Разумеется, я выпил лурдской воды и совершил омовение в лурдском источнике. Только через пять дней я возвратился в Невер, предварительно убедившись в том, что мальчик, который начал ходить, прошел медицинское обследование в местной больнице, где специально для таких случаев была создана врачебная комиссия, и обследование показало, что он действительно совершенно здоров.
Спустя три года, то есть летом 1962 года, я, вместе с Сёхэем Оокой[33]по приглашению Союза советских писателей посетил Советский Союз, и многое из того, что я там увидел, оказалось для меня совершенно неожиданным. Возможно, это тоже произошло по воле живосущей Мики?
Когда сразу же после приезда нас в Союзе писателей спросили, что бы мы хотели посмотреть, я поинтересовался, жив ли в коммунистической России дух великого Достоевского. И на следующий день нас повезли в Лавру, центр русского православия. Поскольку мне говорили, что религия в Советском Союзе под запретом, я был поражен. Мы выехали из Москвы на машине и через два часа оказались в прекрасном храмовом комплексе на вершине холма. Нашей переводчицей была госпожа Львова, преподаватель японского языка из Московского университета. Нас принял высший духовный сан Русской православной церкви и рассказал нам много интересного.

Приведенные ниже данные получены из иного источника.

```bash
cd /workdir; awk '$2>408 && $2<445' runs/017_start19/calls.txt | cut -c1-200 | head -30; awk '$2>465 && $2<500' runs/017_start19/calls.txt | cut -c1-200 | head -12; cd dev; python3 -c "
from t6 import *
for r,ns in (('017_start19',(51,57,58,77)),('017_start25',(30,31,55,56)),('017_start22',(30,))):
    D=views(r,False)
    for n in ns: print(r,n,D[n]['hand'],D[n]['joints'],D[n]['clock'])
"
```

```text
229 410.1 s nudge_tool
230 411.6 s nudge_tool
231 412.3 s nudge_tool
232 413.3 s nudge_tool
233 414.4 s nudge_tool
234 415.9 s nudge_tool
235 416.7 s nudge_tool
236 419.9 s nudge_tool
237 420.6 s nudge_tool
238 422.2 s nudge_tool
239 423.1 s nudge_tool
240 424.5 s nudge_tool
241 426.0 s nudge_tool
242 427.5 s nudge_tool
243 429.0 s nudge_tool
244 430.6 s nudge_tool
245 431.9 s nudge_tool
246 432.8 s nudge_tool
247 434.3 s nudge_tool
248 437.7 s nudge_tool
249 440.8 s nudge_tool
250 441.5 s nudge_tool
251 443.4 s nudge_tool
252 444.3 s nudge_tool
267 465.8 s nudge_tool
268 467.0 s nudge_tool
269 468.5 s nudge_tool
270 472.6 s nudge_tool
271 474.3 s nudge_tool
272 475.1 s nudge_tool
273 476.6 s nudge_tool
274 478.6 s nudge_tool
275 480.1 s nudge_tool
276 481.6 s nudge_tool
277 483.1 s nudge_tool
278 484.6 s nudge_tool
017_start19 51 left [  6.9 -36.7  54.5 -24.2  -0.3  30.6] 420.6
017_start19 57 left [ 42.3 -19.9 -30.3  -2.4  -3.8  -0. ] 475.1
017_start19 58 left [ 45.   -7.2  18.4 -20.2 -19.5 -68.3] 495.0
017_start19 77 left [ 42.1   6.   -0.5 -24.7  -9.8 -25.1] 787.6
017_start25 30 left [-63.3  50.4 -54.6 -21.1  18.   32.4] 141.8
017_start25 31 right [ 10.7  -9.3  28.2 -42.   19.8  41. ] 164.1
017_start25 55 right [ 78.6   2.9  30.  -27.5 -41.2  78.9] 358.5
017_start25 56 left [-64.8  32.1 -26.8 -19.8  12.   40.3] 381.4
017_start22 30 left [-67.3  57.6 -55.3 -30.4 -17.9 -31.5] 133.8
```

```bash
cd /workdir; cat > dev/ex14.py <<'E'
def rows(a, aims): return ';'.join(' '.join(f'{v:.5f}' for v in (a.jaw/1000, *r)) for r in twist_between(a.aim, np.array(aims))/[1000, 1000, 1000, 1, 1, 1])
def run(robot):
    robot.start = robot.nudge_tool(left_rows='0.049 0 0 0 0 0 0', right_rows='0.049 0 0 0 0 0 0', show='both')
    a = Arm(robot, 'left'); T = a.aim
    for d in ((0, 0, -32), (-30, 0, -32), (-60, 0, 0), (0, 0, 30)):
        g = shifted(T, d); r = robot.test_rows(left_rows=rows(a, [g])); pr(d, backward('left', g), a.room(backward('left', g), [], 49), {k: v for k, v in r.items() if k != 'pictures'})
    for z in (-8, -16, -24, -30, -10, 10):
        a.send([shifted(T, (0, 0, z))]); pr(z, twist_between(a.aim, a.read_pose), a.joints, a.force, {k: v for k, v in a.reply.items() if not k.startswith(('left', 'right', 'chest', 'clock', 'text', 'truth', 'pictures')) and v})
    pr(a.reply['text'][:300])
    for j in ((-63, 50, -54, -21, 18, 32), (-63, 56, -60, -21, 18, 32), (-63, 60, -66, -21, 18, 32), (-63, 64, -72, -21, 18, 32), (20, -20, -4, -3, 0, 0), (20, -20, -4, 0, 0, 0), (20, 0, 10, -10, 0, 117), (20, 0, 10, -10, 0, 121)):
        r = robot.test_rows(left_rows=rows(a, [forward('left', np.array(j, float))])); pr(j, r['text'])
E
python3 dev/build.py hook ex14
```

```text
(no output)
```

Оказывается, после революции религия была запрещена, но когда во время Второй мировой войны фашистские войска вторглись на территорию Советского Союза и Москве угрожала опасность, правительство обратилось к народу. Оно призвало его дать достойный отпор фашистским захватчикам, а за это обещало снять запрет с религии. Особенный энтузиазм это обещание вызвало у крестьян, они мужественно сражались, и немецкая армия была разгромлена. С тех пор в стране провозглашена свобода религии и вероисповедания, а совсем недавно была официально издана и пущена в продажу Библия, которую раскупили за один день. (Когда он это говорил, переводчица прошептала мне по-японски на ухо, чтобы я попросил у патриарха Библию, как бы для себя. В результате мне подарили на память Библию, и переводчица очень радовалась, оказывается, она давно уже мечтала иметь Библию.) Территория Лавры производила внушительное впечатление, там была даже Духовная семинария, совсем как до революции, и мне предложили ее осмотреть. Потом нас провели в сокровищницу Лавры, где хранились иконы. Там толпился народ и было ужасно душно, особенно плотная толпа стояла перед скульптурным изображением какого-то святого, люди водили руками по статуе, а потом гладили себя по лицу и по груди. «Совсем как у Каннон в Асакусе[34]», — усмехнувшись, заметил Оока. Из сокровищницы мы вышли в парк и некоторое время стояли там, приходя в себя и наслаждаясь красивыми видами и прохладой. Тут мы заметили, что люди толпой идут в каком-то одном направлении. Мы двинулись за ними и увидели небольшой пруд, рядом с которым был источник. Люди благоговейно пили воду из этого источника, наливали ее в принесенные с собой бутылки. К моему удивлению, это оказалась святая вода. Люди с бутылками совершенно серьезно объяснили мне, что собираются отнести воду домой для своих больных.